Toxopsoides huttoni
- Conservation status: Data Deficit (NZ TCS)

Scientific classification
- Kingdom: Animalia
- Phylum: Arthropoda
- Subphylum: Chelicerata
- Class: Arachnida
- Order: Araneae
- Infraorder: Araneomorphae
- Family: Toxopidae
- Genus: Toxopsoides
- Species: T. huttoni
- Binomial name: Toxopsoides huttoni Forster & Wilton 1973

= Toxopsoides huttoni =

- Authority: Forster & Wilton 1973
- Conservation status: DD

Species of spider

Toxopsoides huttoni is a species of Toxopidae spider that is native to Australia and New Zealand.

==Taxonomy==
This species was described by Ray Forster and Cecil Wilton in 1973 from female and male specimens.
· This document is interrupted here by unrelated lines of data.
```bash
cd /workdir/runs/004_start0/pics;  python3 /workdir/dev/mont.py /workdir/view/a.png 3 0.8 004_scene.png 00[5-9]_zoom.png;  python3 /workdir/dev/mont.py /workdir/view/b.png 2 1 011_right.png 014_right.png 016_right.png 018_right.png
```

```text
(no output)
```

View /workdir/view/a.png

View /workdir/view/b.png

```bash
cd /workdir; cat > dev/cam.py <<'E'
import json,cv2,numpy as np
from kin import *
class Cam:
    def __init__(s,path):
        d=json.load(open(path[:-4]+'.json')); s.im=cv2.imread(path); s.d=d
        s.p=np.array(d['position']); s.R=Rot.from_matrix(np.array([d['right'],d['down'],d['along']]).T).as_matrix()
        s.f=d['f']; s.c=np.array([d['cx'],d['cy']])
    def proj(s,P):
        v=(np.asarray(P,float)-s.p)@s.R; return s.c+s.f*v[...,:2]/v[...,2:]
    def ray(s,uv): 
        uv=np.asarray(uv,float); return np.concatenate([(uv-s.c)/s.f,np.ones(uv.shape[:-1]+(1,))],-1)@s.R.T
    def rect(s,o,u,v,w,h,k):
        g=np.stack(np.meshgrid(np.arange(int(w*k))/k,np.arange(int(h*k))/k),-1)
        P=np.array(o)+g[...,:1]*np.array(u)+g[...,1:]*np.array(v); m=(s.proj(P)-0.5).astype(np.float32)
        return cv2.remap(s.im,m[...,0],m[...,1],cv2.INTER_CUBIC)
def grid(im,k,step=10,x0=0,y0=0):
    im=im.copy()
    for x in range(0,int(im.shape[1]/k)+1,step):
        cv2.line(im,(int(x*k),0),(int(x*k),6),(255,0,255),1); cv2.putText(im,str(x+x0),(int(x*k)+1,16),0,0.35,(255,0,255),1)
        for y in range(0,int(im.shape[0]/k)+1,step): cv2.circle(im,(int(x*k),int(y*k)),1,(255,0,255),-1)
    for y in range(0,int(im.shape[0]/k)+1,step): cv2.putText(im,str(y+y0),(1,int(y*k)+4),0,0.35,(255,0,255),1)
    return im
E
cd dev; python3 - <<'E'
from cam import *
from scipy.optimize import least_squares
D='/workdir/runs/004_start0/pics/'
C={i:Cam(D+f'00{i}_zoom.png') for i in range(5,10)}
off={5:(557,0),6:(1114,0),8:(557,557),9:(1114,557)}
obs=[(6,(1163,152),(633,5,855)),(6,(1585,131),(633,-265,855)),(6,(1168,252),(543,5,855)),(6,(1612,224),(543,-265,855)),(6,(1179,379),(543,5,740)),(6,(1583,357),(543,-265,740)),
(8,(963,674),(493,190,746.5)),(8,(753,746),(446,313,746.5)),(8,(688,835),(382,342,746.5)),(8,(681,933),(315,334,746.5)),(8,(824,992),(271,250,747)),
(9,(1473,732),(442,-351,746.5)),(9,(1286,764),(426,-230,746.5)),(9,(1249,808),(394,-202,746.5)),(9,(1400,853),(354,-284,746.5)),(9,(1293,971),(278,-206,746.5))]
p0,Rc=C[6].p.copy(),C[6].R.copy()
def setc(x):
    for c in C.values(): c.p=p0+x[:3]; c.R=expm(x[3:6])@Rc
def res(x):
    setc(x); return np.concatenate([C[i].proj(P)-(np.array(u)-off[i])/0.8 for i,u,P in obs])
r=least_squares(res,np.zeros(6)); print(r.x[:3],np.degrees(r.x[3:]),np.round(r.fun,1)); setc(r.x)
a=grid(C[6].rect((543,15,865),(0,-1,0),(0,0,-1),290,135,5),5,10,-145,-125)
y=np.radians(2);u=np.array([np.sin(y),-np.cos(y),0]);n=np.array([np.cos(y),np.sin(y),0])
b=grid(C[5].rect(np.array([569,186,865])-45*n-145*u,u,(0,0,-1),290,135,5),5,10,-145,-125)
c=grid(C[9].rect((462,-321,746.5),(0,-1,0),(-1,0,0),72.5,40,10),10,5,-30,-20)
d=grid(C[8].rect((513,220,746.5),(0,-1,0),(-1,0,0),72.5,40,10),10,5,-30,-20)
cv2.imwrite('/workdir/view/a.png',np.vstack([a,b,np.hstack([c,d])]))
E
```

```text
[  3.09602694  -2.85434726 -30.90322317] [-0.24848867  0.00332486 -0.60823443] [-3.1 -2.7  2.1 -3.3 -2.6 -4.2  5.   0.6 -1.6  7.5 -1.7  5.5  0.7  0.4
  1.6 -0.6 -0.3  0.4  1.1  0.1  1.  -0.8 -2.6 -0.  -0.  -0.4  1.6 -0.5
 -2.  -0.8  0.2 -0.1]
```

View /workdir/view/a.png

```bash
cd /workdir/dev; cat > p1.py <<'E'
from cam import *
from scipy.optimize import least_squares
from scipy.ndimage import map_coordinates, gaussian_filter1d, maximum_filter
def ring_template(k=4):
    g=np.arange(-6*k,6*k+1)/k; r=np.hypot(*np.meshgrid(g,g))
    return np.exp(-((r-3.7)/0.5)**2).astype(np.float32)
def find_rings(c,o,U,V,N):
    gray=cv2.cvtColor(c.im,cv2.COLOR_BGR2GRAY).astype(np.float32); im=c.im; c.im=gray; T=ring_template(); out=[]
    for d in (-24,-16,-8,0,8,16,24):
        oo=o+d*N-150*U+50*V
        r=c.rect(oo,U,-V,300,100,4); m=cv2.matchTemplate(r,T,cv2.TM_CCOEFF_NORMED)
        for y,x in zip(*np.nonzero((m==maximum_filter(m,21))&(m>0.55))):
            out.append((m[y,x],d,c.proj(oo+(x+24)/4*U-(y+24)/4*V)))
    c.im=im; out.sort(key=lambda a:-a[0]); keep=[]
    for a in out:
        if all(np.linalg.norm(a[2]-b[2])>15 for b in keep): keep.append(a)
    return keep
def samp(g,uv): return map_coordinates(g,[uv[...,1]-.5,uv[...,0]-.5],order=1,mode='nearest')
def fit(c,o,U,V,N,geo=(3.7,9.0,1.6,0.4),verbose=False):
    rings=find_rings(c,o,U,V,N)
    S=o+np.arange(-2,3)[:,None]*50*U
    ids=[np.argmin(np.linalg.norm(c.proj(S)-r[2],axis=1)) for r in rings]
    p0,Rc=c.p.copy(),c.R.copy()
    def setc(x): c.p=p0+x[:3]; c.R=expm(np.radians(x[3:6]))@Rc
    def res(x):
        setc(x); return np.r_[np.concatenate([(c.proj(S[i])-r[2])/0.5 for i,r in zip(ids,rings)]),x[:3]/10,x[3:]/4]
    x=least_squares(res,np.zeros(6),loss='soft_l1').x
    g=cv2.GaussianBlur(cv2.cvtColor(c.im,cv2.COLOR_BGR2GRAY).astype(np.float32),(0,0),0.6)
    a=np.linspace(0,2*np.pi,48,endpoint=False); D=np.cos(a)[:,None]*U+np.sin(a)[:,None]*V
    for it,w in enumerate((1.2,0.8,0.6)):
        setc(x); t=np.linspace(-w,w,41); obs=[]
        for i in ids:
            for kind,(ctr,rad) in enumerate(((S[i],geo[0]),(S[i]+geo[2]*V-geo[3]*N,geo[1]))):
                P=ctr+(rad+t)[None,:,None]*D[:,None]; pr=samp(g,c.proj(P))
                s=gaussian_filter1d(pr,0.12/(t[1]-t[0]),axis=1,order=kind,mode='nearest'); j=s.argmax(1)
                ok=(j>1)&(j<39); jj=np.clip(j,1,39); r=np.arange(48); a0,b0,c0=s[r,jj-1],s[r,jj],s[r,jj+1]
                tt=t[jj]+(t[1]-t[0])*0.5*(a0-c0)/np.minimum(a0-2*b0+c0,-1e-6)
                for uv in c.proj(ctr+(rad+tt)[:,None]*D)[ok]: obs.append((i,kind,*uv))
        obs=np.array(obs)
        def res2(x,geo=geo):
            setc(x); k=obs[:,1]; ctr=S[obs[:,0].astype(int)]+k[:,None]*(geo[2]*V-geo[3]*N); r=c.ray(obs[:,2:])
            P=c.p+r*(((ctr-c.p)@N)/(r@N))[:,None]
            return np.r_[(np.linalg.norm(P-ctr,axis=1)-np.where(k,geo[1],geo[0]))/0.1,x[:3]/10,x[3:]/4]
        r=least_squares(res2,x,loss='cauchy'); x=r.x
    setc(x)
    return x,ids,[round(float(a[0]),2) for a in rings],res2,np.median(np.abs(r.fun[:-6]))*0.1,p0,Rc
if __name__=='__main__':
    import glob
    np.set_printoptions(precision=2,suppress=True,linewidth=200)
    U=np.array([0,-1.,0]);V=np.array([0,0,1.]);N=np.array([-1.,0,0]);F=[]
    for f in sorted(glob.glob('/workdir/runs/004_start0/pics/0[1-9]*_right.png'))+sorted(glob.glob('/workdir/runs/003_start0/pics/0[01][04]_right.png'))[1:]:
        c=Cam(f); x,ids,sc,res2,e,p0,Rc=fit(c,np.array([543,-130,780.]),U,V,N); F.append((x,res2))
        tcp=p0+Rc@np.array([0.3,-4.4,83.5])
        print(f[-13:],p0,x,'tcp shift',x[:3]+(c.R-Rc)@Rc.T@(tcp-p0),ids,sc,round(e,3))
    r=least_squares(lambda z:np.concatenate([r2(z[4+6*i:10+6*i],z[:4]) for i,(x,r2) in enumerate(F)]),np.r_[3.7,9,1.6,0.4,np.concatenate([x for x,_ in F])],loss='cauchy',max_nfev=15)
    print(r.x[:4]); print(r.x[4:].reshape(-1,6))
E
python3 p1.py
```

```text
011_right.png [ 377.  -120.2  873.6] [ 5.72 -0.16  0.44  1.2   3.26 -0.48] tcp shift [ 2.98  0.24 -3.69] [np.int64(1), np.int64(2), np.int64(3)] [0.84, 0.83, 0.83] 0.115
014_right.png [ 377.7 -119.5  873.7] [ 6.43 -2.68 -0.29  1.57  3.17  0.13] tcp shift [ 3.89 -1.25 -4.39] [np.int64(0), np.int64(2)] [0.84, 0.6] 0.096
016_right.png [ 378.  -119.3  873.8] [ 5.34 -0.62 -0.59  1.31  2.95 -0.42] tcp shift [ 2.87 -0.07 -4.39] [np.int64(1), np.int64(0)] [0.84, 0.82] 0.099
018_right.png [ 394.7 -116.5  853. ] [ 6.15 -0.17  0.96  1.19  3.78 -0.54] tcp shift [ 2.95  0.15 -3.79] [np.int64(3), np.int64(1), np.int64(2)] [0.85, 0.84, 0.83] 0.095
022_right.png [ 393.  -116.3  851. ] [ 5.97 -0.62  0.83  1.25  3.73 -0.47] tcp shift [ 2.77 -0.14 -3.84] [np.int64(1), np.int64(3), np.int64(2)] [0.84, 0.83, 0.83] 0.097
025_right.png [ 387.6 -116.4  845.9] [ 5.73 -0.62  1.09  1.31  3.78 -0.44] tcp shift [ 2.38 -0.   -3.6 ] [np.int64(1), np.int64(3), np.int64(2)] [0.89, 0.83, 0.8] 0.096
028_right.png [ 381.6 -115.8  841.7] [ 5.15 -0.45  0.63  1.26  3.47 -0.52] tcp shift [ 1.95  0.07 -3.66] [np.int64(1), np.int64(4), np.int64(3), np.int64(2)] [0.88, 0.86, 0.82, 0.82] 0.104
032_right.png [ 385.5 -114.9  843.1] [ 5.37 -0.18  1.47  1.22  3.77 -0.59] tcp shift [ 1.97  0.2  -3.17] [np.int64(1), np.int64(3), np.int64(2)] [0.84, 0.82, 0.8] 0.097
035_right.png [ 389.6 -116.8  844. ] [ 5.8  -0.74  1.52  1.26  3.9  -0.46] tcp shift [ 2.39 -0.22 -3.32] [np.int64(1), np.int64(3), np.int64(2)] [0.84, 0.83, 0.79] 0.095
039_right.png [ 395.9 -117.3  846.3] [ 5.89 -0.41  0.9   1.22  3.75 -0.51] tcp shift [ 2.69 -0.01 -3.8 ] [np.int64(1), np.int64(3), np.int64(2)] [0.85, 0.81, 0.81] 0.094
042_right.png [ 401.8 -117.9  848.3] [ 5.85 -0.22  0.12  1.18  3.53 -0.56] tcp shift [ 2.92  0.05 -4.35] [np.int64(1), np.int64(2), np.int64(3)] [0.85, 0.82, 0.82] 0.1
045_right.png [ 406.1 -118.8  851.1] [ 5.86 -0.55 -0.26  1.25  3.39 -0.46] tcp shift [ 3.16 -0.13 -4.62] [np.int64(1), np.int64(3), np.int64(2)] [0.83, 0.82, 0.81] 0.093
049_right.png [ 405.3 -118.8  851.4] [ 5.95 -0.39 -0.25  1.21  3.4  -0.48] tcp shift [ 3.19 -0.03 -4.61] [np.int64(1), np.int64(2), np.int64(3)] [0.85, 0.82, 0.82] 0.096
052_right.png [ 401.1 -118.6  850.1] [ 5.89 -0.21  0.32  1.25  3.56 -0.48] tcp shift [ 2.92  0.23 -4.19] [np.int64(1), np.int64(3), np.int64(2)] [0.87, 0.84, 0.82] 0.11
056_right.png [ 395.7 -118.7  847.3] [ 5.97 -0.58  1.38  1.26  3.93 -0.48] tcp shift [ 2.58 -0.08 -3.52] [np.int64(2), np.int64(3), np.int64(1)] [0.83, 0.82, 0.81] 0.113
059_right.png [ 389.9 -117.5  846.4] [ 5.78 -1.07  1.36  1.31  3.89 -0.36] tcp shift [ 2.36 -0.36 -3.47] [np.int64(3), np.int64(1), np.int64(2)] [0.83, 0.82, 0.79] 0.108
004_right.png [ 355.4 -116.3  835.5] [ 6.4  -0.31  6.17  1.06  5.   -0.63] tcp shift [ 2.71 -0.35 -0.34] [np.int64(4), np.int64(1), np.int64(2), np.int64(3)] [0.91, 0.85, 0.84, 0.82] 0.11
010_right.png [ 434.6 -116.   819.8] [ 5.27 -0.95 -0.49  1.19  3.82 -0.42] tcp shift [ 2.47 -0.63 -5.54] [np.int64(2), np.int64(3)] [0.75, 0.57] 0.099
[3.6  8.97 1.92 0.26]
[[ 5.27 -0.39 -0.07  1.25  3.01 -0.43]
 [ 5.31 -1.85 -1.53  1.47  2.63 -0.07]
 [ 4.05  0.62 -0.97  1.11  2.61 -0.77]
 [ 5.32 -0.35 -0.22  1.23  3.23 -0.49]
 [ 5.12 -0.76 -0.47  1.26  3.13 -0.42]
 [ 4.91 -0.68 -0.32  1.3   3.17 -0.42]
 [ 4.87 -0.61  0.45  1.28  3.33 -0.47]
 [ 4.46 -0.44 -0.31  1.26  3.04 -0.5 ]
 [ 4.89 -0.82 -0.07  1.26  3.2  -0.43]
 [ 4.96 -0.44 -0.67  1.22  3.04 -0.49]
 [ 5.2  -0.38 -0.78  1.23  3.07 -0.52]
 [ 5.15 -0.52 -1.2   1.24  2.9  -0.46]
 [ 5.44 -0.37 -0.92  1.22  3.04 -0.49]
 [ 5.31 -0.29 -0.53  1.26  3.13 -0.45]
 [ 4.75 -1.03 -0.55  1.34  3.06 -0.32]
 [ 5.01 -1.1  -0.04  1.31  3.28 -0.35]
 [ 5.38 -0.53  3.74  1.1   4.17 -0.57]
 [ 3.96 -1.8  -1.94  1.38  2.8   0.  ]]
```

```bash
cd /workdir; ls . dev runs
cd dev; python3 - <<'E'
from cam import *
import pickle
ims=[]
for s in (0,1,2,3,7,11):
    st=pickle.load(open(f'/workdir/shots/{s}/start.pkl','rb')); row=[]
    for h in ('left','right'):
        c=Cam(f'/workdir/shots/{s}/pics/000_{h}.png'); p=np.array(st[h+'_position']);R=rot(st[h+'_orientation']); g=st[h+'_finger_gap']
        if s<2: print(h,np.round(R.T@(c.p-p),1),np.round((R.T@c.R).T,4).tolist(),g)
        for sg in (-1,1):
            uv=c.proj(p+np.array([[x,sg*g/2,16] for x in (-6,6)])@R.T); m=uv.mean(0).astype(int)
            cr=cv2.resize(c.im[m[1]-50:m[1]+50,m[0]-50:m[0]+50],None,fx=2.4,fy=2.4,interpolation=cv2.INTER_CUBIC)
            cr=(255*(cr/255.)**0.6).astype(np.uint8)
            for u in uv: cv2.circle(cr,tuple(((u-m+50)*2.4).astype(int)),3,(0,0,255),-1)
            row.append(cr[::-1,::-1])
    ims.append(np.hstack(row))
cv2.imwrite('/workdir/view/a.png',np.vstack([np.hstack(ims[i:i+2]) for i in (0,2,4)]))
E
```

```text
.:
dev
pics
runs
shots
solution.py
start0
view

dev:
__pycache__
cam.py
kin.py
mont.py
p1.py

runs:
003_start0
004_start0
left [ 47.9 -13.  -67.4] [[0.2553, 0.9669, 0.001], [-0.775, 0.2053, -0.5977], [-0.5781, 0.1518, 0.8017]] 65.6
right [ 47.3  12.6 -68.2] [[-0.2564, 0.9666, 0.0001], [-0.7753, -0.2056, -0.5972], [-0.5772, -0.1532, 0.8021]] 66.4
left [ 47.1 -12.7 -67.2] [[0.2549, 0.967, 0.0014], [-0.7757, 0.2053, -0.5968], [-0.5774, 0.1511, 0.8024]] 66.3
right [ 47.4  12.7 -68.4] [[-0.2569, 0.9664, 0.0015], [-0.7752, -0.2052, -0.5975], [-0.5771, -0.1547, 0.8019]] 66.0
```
The holotype is stored in Otago Museum.

==Description==
The female is recorded at 3.87mm in length whereas the male is 3.33mm.

==Distribution==
This species is known from Australia and New Zealand. In the latter, it is possibly an introduced species, but more research is needed to clarify on this.

==Conservation status==
Under the New Zealand Threat Classification System, this species is listed as "Data Deficient" with the qualifiers of "Data Poor: Size", "Data Poor: Trend" and "One Location".